Early Friday morning, the Federal Statistical Office in Switzerland will release the monthly Producer Price Index (PPI) reports. These reports comprise both month over month (MoM) and year over year (YoY). The reports will be released at 3:15 AM EST giving traders in the United States and excellent opportunity for an overnight trade.

Because this type of news report generally produces some amount of volatility in the market, but the direction of the movement is unknown, the Iron Condor is a good strategy to employ. This strategy is utilized by simultaneously buying and selling two Nadex USD/CHF spread contracts.

One spread is bought below with a second sold above where the market is currently trading. The ceiling of the bought spread should meet the floor of the sold spread and be where the market is trading at the time of entry. The Iron Condor strategy profits when the market ranges or makes a move and then pulls back. Additionally, the range in which the market can settle and the trade can profit is quite large.

The beauty of using CFTC regulated Nadex spreads is the built-in defined risk, which is defined before entering any trade. There is never a margin call or the chance of being stopped out.

For this particular trade, enter as early as 11:00 PM EST Thursday, the evening before. Use the 7:00 AM EST expiry. Minimum profit should be $35 with each spread having a profit potential of at least $17. . Using the scanner makes it easy to find the spreads to meet the parameters of the trade. If the specifications cannot be met, there is no trade. Never force a trade.

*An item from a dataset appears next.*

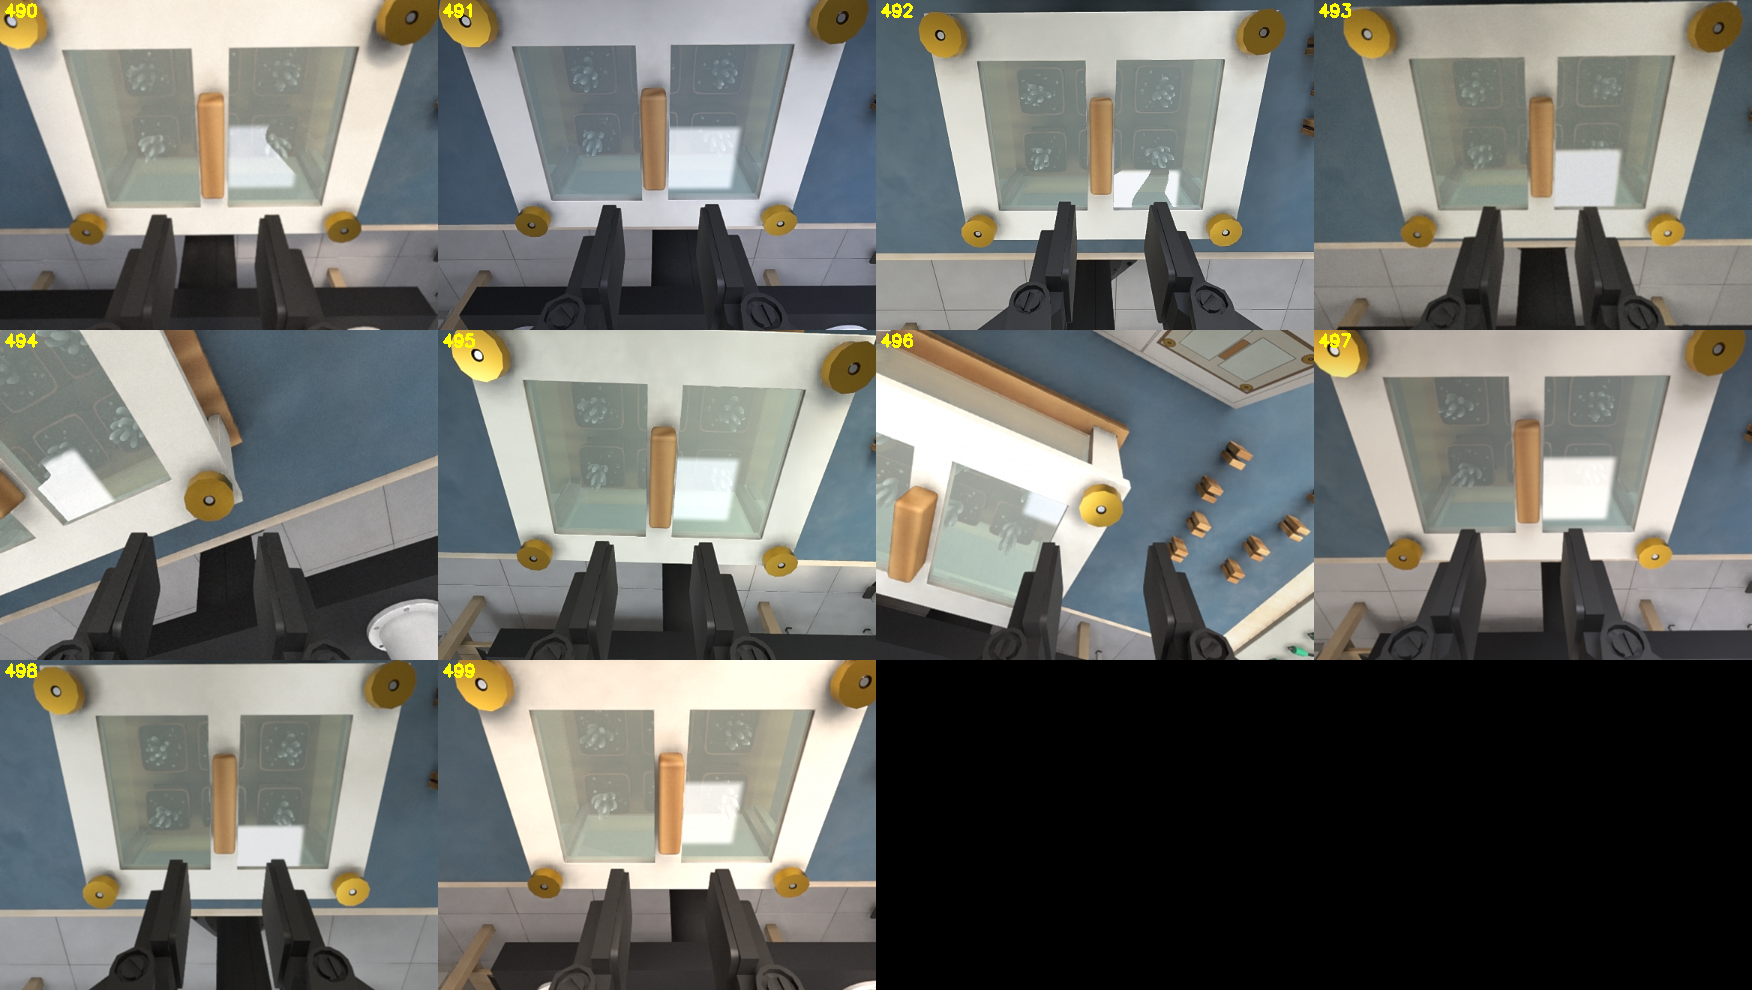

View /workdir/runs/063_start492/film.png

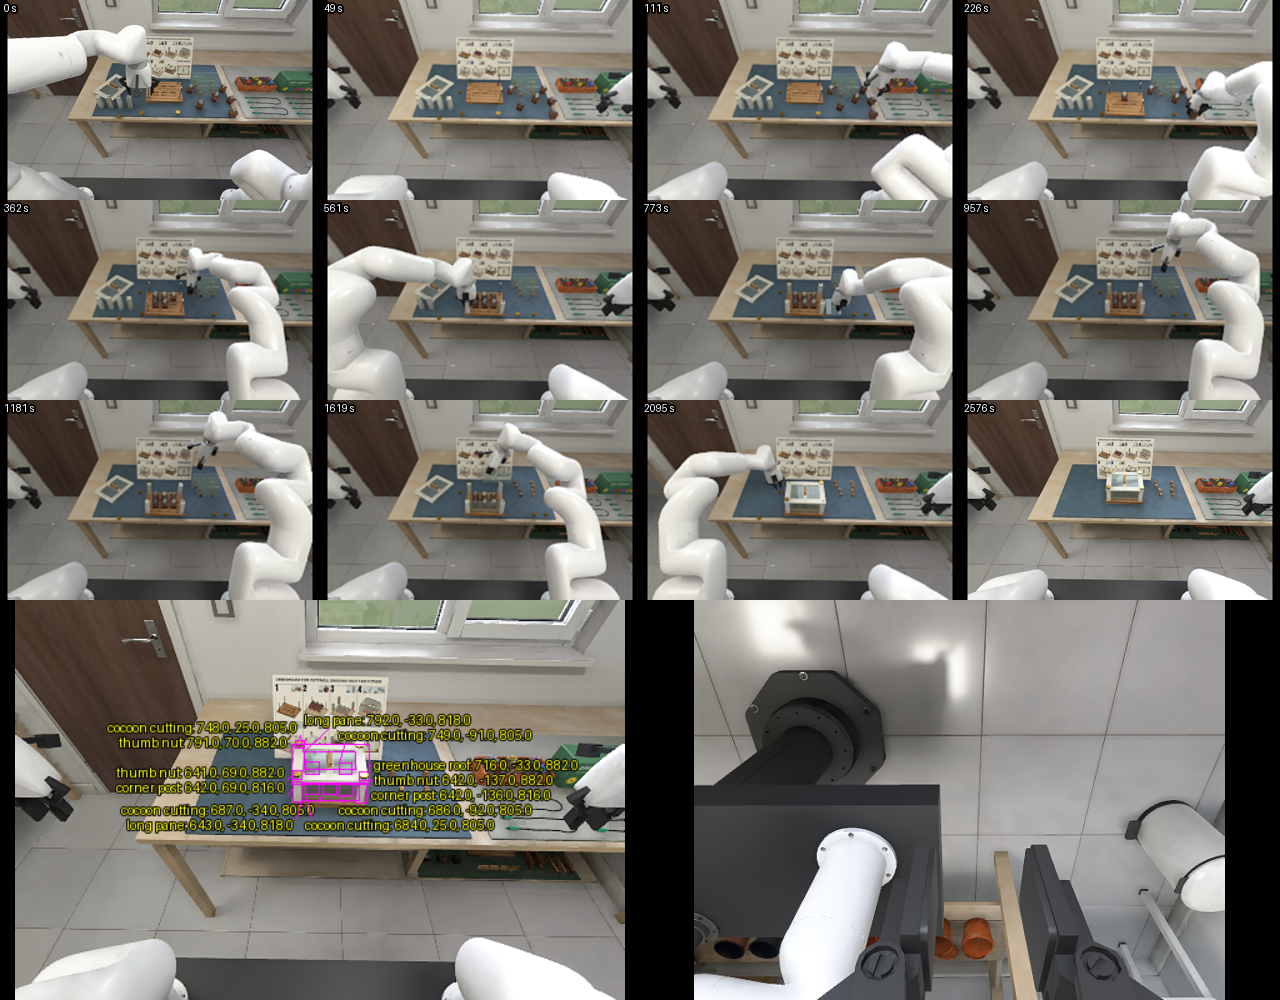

Below is an image of the scanner showing USD/CHF spreads. The arrows indicate where to find the potential rewards for each side, whether buying or selling as well as the contracts available for the different expiration times. The bottom arrow shows a filter where you can specify your potential reward.

This is a low risk trade. It can be put on the night before and then not checked until morning. However, once place, risk can be further managed by placing stops at the 1:1 risk/reward ratio points where the market would hit 70 pips above or below where it was at entry. As long as the market settles between the breakeven points of 35 pips above and below where the market was at entry, some profit will be realized. The greatest profit will be made if the market settles right between the two spreads.